With Cloud, containerization, and Serverless leading our inexorable march towards Skynet, we all need guidance from experienced practitioners on how to use the latest tools and work towards Continuous Delivery. In this book, Daniel and Abraham explain how to use Java and popular tools such as Spring Boot, Kubernetes, and AWS EKS to deliver modern web applications frequently enough to meet market demand. IT practitioners working with Java and any of the other tools mentioned in this book can rely on Daniel and Abraham to explain how to implement a Continuous Delivery toolchain for their applications.
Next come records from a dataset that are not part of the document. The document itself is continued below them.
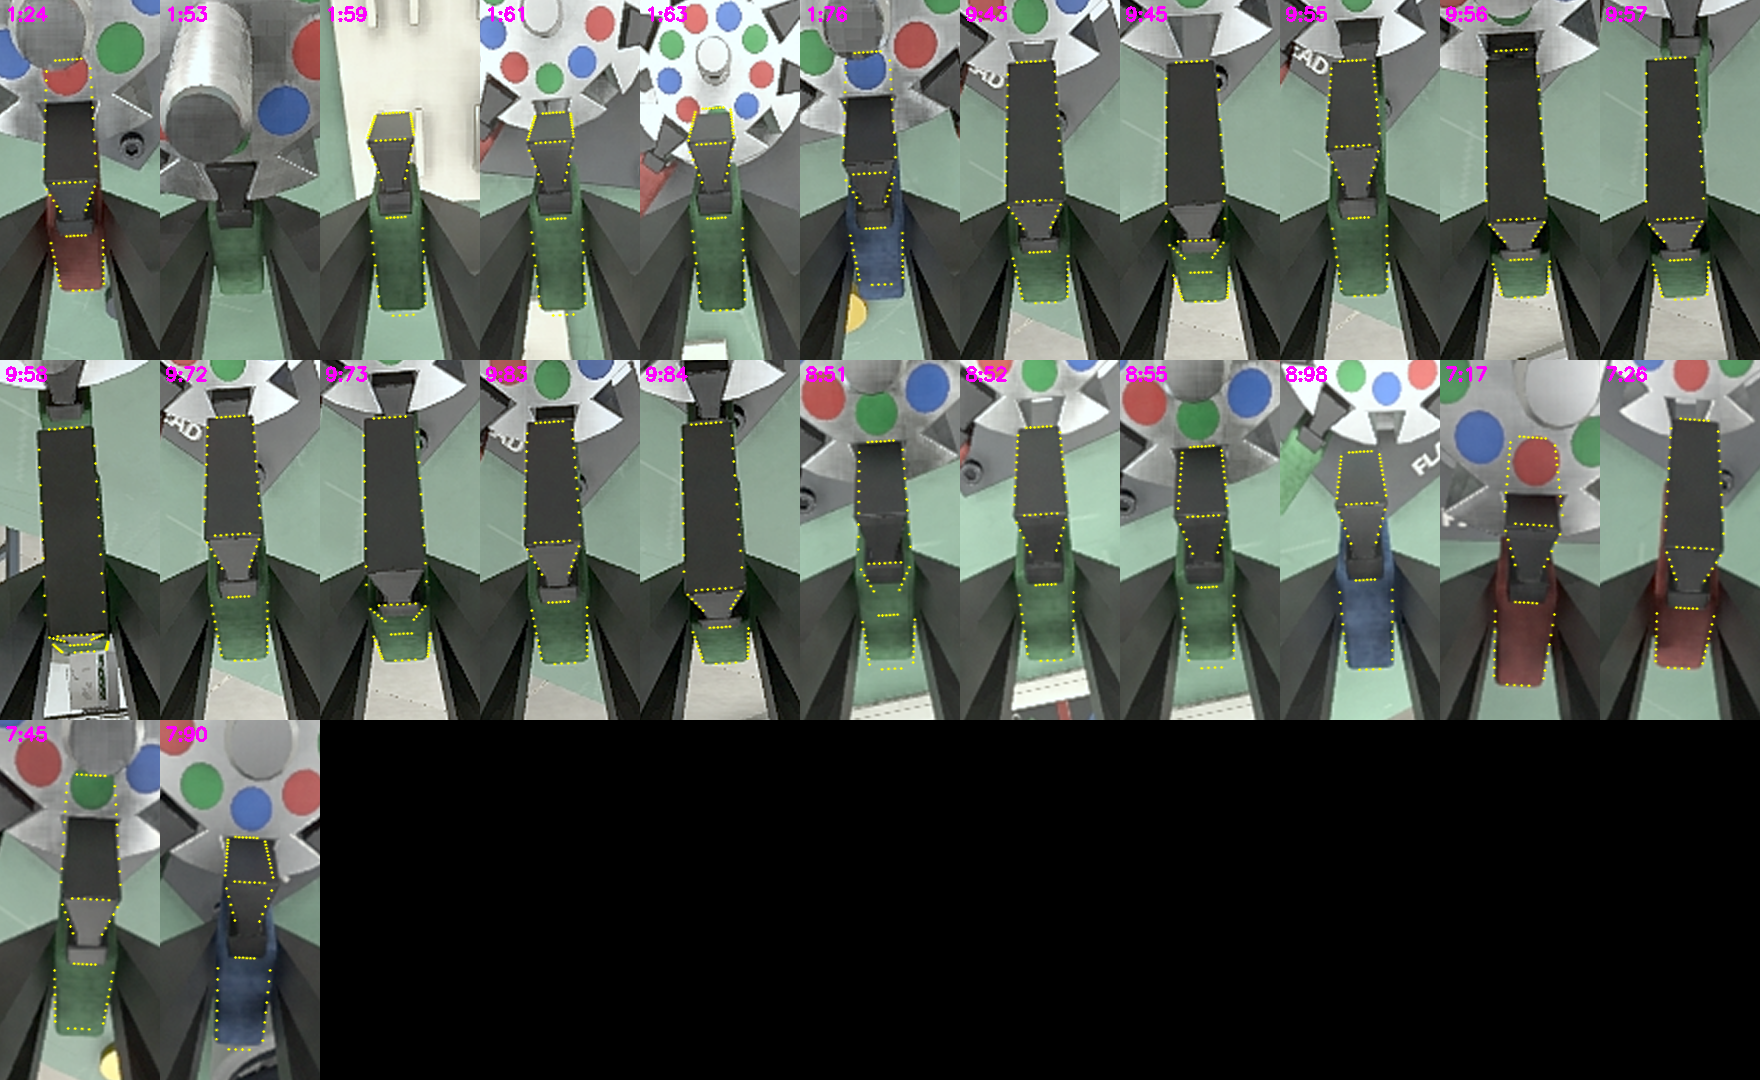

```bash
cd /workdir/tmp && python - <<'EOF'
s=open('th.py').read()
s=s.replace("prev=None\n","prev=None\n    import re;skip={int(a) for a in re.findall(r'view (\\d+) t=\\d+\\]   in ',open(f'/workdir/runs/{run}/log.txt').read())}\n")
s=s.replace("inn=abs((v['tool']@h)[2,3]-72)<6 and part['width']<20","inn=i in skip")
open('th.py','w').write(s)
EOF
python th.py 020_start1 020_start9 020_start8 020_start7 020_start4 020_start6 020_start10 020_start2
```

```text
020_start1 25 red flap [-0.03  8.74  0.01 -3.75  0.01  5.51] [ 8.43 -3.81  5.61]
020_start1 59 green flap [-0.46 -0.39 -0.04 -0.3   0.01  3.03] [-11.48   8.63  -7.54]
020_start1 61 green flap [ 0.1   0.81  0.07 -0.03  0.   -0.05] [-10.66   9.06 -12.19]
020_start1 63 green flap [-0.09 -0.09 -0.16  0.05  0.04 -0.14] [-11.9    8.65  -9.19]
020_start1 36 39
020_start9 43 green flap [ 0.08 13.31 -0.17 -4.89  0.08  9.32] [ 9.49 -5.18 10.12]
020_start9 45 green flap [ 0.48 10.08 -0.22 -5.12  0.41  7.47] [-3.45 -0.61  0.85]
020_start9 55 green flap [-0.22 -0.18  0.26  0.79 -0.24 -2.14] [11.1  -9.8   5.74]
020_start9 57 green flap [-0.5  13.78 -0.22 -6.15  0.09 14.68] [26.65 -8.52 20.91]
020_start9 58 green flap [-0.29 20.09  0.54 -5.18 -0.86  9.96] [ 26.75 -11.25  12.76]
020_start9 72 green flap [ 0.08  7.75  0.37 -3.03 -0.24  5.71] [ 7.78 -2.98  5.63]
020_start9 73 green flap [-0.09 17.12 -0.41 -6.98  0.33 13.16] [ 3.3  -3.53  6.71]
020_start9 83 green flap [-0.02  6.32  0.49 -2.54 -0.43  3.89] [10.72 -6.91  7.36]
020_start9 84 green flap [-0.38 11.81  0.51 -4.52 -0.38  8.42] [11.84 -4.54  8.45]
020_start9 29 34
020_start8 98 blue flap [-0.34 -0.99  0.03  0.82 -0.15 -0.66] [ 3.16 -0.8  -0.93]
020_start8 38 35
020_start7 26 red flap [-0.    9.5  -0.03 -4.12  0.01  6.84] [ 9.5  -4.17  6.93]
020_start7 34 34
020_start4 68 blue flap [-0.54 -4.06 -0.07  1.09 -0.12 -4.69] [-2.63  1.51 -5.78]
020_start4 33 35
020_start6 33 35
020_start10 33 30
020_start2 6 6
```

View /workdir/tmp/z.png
Continuous delivery is one of the key practices that should be at the heart of any engineering team. We have often been asked what are some of the key enablers of success at jClarity and new build farm for OpenJDK/Java at adoptopenjdk.net. The answer is that we can deploy daily with the greatest of confidence, and do this with minimal engineering teams. Ever since Dave Farley’s and Jez Humble’s seminal Continuous Delivery: Reliable Software Releases through Build, Test, and Deployment Automation (Addison-Wesley Signature) came out in 2010, folks have started adopting continuous delivery practices, but there has not been a comprehensive guide on how to do this for the ~10 million Java developers out there. Well, now there is!

Daniel and Abraham are both real-world practitioners and their book contains everything you need as a Java developer on this topic, with in-depth explanations as to “why” you want to follow the practices of continuous delivery; how to architect your application in a way that is amenable to this; how to put together build, test, and deploy pipelines; and also the intricacies of deploying to cloud and container environments.

The impact of “cloud native” technologies on Java cannot be understated—modern applications must now contend with such concerns as connectivity to a larger number of external components (both JVM and not), and a very different approach to handling resources (such as I/O) that had traditionally been provided by the local operating system. Even the life cycle of applications, and their locality to specific machines, is changing, with approaches such as immutable infrastructure and serverless requiring Java developers to shift their thinking to take full advantage of the capabilities of these new ways of delivering applications.

Within this brave new world, techniques such as continuous deployment, the tooling and architectural thinking required to support it, and the requirements of a cloud-centric local development environment, are of paramount importance. Until now, there has been no text that specifically caters to Java developers to guide them on their journey into full adoption of continuous delivery and the benefits it offers.